11Plotseling verschenen er vingers van een mensenhand die iets schreven op de gepleisterde muur tegenover de kroonkandelaar. De koning zag met eigen ogen de rug van de schrijvende hand. 12Hij verbleekte en werd zo bang dat zijn knieën knikten en zijn benen het begaven. 13‘Breng de bezweerders, astrologen en waarzeggers hier!’ schreeuwde hij. ‘Wie kan lezen wat daar op de muur staat en mij vertelt wat het betekent, zal worden gekleed in purperen kleren van koninklijke waardigheid en een gouden ketting om zijn hals krijgen. Hij zal als derde man het koninkrijk regeren!’ 14Maar toen de geleerden kwamen, kon geen van hen het geschrevene begrijpen of verklaren. 15De angst van de koning nam toe. Zijn gezicht was doodsbleek en ook zijn bestuurders waren ontzet. 16Toen de koningin de kreten hoorde, haastte zij zich naar de feestzaal en zei tegen Belsassar: ‘Majesteit! Het is niet nodig zo bang te worden! 17Er is een man in uw koninkrijk in wie de geest van de heilige goden woont. In de tijd van uw vader bleek deze man te beschikken over grote wijsheid en diep verstand, een wijsheid als die van de goden. Uw vader Nebukadnessar benoemde hem tot hoofd van de geleerden, bezweerders, astrologen en waarzeggers. 18Laat deze man Daniël, of Beltesassar zoals de koning hem noemde, hier komen. Hij is enorm wijs en heeft buitengewoon veel kennis en inzicht. Hij kan dromen verklaren, raadselachtige spreuken oplossen en knopen ontwarren. Hij zal u kunnen vertellen wat deze woorden betekenen.’
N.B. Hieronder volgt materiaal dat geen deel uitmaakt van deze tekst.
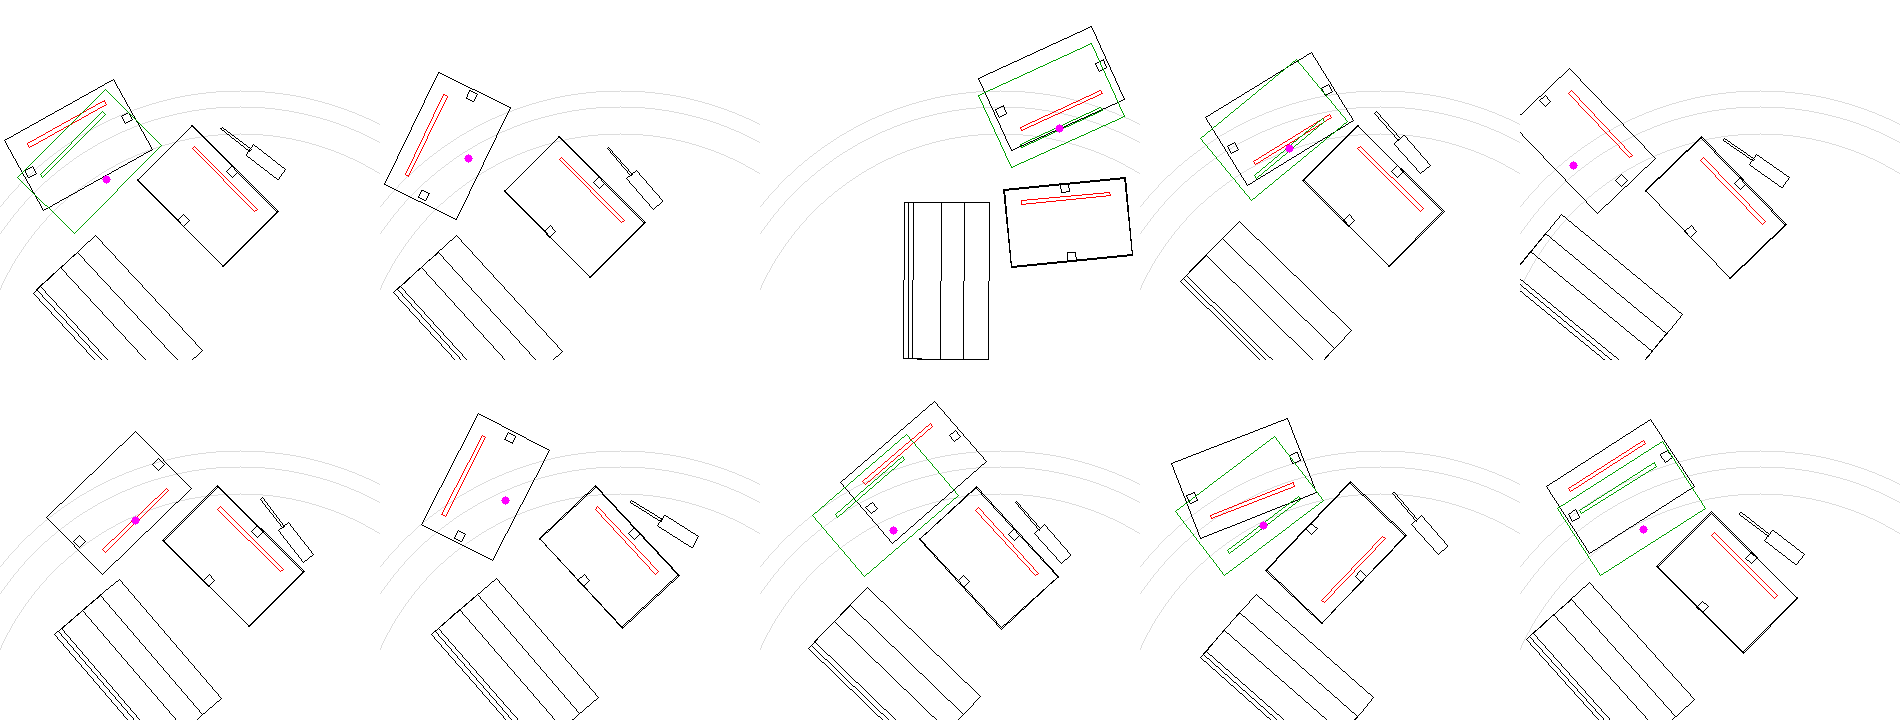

19Daniël werd in allerijl naar de koning gebracht en de vorst vroeg: ‘Bent u de Daniël die mijn vader uit Juda heeft weggevoerd? 20Ik heb gehoord dat de geest van de goden in u woont en dat u beschikt over een bijzondere verlichting, een groot verstand en erg veel wijsheid. 21Mijn wijze mannen en bezweerders zijn bij mij geweest en hebben geprobeerd de woorden op de muur te lezen en die aan mij te verklaren, maar zij waren daartoe niet in staat. 22Ik heb echter gehoord dat u allerlei geheimen kunt ontsluieren. Welnu, als u mij de betekenis van deze woorden kunt uitleggen, zult u worden gekleed in purperen kleren en een gouden ketting om uw hals krijgen. Bovendien zult u als derde man regeren over mijn rijk.’

23Daniël antwoordde: ‘Geef uw geschenken maar aan een ander. Ik zal u evengoed wel vertellen wat daar staat en wat het betekent. 24Majesteit, God, de Allerhoogste, heeft uw vader Nebukadnessar een koninkrijk en eer, luister en majesteit geschonken. 25Hij schonk hem zoveel macht dat alle volken ter wereld voor hem beefden van angst en ontzag. Hij doodde wie hij wilde en spaarde wie bij hem in de gunst stond. Naar zijn believen werden mensen verhoogd of vernederd. 26Maar toen hij trots en overmoedig werd, is hij van de troon gestoten en van zijn eer beroofd. 27Hij werd verstoten uit de samenleving en zijn innerlijk veranderde in dat van een dier. Hij woonde bij de wilde ezels, at gras als een koe en zijn lichaam werd nat van de dauw uit de hemel. Dat bleef zo tot hij erkende dat God, de Allerhoogste, de opperheerschappij voert over alle koninkrijken op aarde en dat Hij daarin aanstelt wie Hij wil. 28U, zijn zoon Belsassar, was van dit alles op de hoogte, maar u hebt u desondanks niet vernederd.